Гость вдруг замолчал, потом, видимо, не удержавшись, тоже разгорячился и уверено продолжил:
– Эта криминально-олигархическая клика пришла к власти четверть века назад под обещания поднять все показатели страны на невиданный уровень сравнительно с Союзом! И что теперь мы имеем от их свершений? Завал во всём! И скажите мне, как можно охарактеризовать народ, который двадцать пять лет уничтожают под глупые сказки о процветании, а он всему верит, да еще и бубнит, будто жить ему стало лучше! Как говорила моя мудрая бабушка: «Ему ссы в глаза, а он твердит, будто божья роса!» Кстати, Пиночет тоже к власти пришел незаконно и крови пролил море, да только страна-то под его началом существенно вырвалась вперед! Может, потому даже народ большую кровь ему простил! Вот как я считаю! Так что теперь? Прошел я вашу проверку? – он доброжелательно рассмеялся, конечно же, надо мной, но не обидно. А его улыбка по-прежнему располагала к доверительному разговору.
Я тоже засмеялся:
– Если вам поверить, то мне с вещами на выход рановато?
– На выход?
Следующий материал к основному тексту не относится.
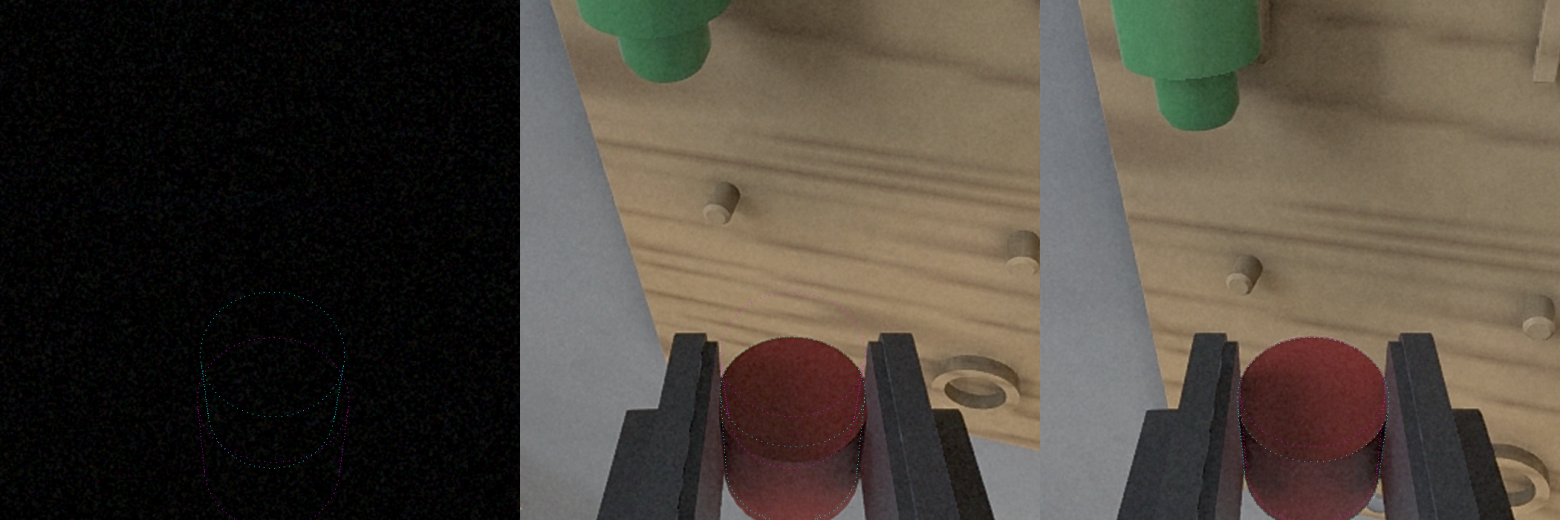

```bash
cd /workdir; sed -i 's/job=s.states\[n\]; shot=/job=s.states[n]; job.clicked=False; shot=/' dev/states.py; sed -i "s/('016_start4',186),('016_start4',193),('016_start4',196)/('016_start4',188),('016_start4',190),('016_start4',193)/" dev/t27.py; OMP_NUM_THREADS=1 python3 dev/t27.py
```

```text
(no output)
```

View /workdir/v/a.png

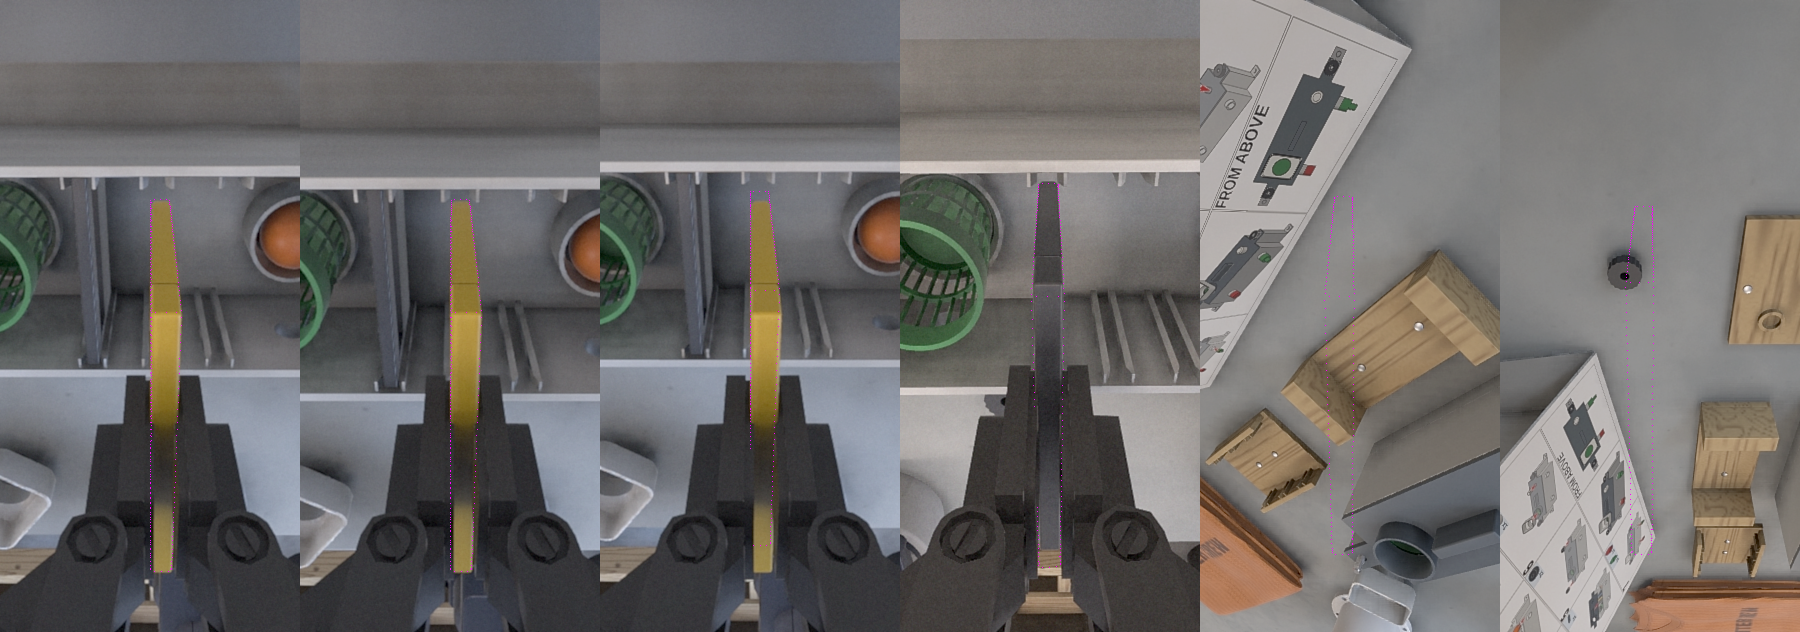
Конечно, рановато! Только при полном выздоровлении, которого я вам искренне желаю! Но я, вижу, вас основательно переутомил, хотя врачи меня во времени не ограничивали! С вашего разрешения я еще как-нибудь наведаюсь. Согласны?
– Буду очень рад, Борис Иннокентьевич! Так же, как рад и вашему сегодняшнему приходу и нашему знакомству! Спасибо за беседу, а то я скоро совсем от людей отвыкну! Больные, между нами говоря, люди кое в чём странные – они только о своих болезнях говорят, хотя об этом стоит как раз молчать! А медсестрам разговаривать на свободные темы, как я понял, здесь не разрешают. Очень уж они от любых разговоров с нами уклоняются! Вот и получается – один я здесь, как в пустыне. Одичал…
*
Некоторое время я наслаждался одиночеством, которое нарушалось лишь медперсоналом. Надо признаться, такой покой мне пришелся по душе, потому я внутренне отнесся несколько враждебно к тому, что у противоположной стены появился очередной сосед.
Поначалу обоснованных претензий к нему не было. Я даже надеялся, что в моём мирке, ограниченном стенами палаты и собственными размышлениями, и при нём ничего не изменится. Хотя надеялся я, разумеется, без оснований – к соседу часто заглядывали врачи из нашего реанимационного отделения и приходили хирурги и терапевты, не говоря уж о медсестрах, которые от него вообще редко отходили, постоянно что-то исполняя. Потому мне приходилось терпеть и дополнительный шум, и осмотры, и консилиумы, проводимые врачами, и хрипы, сопение и стоны моего соседа. Что с этим поделаешь? Не столь же я испорчен, чтобы не понимать объективность этих неудобств.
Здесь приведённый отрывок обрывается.